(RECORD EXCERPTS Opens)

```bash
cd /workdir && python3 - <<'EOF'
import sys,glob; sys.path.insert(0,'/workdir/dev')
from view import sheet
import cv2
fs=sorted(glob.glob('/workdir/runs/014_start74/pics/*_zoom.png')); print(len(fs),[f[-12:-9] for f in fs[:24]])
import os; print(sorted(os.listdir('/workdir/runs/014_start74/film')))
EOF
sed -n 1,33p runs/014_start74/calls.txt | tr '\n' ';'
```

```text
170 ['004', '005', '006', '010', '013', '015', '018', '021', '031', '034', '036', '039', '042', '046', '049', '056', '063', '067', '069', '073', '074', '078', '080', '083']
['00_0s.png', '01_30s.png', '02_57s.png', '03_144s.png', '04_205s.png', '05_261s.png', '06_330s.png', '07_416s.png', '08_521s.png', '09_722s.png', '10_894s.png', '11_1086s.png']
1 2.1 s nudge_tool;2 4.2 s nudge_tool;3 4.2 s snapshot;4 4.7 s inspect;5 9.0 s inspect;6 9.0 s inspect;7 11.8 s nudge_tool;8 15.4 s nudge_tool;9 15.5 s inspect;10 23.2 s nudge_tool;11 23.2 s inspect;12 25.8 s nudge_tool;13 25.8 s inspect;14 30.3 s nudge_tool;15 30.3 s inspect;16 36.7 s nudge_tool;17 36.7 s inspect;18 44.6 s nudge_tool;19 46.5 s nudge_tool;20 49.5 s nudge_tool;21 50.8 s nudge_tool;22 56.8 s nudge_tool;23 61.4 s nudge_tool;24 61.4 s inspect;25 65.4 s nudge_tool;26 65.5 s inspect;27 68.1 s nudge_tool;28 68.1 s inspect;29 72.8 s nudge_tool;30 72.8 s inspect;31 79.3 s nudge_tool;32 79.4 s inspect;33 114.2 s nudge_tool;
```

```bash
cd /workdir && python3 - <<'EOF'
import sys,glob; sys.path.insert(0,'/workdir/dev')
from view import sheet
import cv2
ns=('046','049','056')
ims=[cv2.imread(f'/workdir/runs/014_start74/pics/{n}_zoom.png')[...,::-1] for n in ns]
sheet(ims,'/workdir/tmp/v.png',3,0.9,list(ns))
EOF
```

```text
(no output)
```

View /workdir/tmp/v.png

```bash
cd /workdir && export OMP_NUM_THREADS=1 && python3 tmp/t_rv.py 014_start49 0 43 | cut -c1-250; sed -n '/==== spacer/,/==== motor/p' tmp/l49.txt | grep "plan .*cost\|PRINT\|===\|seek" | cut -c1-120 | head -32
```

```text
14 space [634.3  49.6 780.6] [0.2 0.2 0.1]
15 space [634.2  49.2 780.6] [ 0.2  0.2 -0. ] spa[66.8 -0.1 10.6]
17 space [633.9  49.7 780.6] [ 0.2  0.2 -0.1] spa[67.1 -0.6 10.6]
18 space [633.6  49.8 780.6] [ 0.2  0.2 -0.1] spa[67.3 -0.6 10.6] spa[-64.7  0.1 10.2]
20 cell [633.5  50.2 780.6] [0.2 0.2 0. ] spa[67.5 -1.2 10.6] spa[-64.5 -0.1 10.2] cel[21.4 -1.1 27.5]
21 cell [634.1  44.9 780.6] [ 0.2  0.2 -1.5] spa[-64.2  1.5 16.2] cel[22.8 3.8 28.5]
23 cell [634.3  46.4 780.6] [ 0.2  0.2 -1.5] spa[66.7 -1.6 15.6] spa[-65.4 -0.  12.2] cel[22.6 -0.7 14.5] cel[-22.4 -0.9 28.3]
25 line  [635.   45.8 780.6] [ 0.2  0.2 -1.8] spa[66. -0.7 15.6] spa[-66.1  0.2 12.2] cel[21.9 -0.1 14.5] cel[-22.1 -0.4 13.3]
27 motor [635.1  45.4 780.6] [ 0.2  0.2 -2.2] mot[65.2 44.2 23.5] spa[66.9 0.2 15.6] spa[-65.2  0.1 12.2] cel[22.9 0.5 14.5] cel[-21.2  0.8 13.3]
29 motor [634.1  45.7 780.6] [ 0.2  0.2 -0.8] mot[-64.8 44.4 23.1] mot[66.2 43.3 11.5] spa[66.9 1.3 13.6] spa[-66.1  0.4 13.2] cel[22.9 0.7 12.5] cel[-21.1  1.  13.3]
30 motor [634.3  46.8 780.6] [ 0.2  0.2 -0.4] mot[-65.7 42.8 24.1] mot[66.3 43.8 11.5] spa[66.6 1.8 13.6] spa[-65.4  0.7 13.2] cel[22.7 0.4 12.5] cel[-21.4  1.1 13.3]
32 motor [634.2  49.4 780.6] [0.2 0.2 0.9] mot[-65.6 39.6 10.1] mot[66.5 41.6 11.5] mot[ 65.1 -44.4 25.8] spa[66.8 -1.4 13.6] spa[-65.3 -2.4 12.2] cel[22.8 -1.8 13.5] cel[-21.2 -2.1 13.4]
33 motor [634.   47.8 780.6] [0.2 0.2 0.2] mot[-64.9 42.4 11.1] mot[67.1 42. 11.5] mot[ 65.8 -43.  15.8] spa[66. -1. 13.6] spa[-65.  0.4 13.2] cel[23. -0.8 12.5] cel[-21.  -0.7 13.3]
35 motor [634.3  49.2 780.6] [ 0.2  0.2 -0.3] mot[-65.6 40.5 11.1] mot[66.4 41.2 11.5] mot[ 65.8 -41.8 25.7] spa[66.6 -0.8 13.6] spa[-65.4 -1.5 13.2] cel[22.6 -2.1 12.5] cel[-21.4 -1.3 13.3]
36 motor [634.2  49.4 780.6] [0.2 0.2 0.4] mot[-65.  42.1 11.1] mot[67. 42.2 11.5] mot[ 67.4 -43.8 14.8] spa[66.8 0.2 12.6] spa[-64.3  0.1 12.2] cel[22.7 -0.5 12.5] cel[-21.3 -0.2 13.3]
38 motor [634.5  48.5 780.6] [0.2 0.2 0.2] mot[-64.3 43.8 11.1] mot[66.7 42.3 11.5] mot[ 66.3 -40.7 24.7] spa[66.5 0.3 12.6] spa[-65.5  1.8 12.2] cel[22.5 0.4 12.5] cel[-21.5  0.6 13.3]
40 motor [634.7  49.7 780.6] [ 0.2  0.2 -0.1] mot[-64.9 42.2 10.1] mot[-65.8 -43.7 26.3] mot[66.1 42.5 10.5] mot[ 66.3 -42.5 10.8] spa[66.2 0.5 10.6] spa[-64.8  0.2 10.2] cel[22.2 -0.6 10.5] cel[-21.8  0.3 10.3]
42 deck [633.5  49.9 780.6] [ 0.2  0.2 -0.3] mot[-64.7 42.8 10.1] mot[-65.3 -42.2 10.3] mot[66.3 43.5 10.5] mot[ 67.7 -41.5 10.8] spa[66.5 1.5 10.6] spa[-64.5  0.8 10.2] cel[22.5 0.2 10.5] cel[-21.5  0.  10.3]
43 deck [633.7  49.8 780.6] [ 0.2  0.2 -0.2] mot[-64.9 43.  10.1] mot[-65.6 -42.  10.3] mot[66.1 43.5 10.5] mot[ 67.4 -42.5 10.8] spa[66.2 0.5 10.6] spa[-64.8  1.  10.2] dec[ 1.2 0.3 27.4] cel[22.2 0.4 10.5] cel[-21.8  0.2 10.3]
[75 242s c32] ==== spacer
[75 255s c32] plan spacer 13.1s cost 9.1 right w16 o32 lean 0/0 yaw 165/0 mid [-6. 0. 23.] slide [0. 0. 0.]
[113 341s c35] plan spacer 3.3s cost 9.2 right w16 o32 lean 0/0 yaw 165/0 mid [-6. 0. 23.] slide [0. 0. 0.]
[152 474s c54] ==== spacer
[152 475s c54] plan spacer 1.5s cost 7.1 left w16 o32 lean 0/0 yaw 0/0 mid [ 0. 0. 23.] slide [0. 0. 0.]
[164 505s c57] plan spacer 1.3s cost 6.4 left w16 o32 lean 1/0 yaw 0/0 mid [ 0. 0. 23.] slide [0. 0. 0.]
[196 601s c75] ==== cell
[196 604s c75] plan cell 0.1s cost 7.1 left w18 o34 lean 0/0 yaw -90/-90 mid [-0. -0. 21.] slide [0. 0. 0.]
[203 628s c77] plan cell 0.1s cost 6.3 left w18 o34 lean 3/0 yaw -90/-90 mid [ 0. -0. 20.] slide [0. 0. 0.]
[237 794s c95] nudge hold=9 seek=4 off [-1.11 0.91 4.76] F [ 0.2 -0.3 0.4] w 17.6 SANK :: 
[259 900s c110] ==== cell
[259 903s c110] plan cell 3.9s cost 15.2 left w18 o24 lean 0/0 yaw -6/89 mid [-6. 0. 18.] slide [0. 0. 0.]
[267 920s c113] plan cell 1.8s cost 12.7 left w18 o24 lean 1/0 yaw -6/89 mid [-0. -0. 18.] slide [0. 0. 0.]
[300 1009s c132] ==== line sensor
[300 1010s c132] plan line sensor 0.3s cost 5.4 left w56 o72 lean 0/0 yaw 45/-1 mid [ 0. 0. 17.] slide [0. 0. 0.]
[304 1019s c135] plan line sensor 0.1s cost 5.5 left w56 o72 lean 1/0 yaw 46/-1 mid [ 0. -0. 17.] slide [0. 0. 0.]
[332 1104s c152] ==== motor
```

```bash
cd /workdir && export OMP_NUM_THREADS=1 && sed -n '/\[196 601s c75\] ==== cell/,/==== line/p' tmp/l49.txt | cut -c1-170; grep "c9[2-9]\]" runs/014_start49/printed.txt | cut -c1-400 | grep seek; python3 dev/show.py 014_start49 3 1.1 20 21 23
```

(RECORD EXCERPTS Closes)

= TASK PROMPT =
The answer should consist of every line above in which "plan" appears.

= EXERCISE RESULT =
cd /workdir && export OMP_NUM_THREADS=1 && python3 tmp/t_rv.py 014_start49 0 43 | cut -c1-250; sed -n '/==== spacer/,/==== motor/p' tmp/l49.txt | grep "plan .*cost\|PRINT\|===\|seek" | cut -c1-120 | head -32
[75 255s c32] plan spacer 13.1s cost 9.1 right w16 o32 lean 0/0 yaw 165/0 mid [-6. 0. 23.] slide [0. 0. 0.]
[113 341s c35] plan spacer 3.3s cost 9.2 right w16 o32 lean 0/0 yaw 165/0 mid [-6. 0. 23.] slide [0. 0. 0.]
[152 475s c54] plan spacer 1.5s cost 7.1 left w16 o32 lean 0/0 yaw 0/0 mid [ 0. 0. 23.] slide [0. 0. 0.]
[164 505s c57] plan spacer 1.3s cost 6.4 left w16 o32 lean 1/0 yaw 0/0 mid [ 0. 0. 23.] slide [0. 0. 0.]
[196 604s c75] plan cell 0.1s cost 7.1 left w18 o34 lean 0/0 yaw -90/-90 mid [-0. -0. 21.] slide [0. 0. 0.]
[203 628s c77] plan cell 0.1s cost 6.3 left w18 o34 lean 3/0 yaw -90/-90 mid [ 0. -0. 20.] slide [0. 0. 0.]
[259 903s c110] plan cell 3.9s cost 15.2 left w18 o24 lean 0/0 yaw -6/89 mid [-6. 0. 18.] slide [0. 0. 0.]
[267 920s c113] plan cell 1.8s cost 12.7 left w18 o24 lean 1/0 yaw -6/89 mid [-0. -0. 18.] slide [0. 0. 0.]
[300 1010s c132] plan line sensor 0.3s cost 5.4 left w56 o72 lean 0/0 yaw 45/-1 mid [ 0. 0. 17.] slide [0. 0. 0.]
[304 1019s c135] plan line sensor 0.1s cost 5.5 left w56 o72 lean 1/0 yaw 46/-1 mid [ 0. -0. 17.] slide [0. 0. 0.]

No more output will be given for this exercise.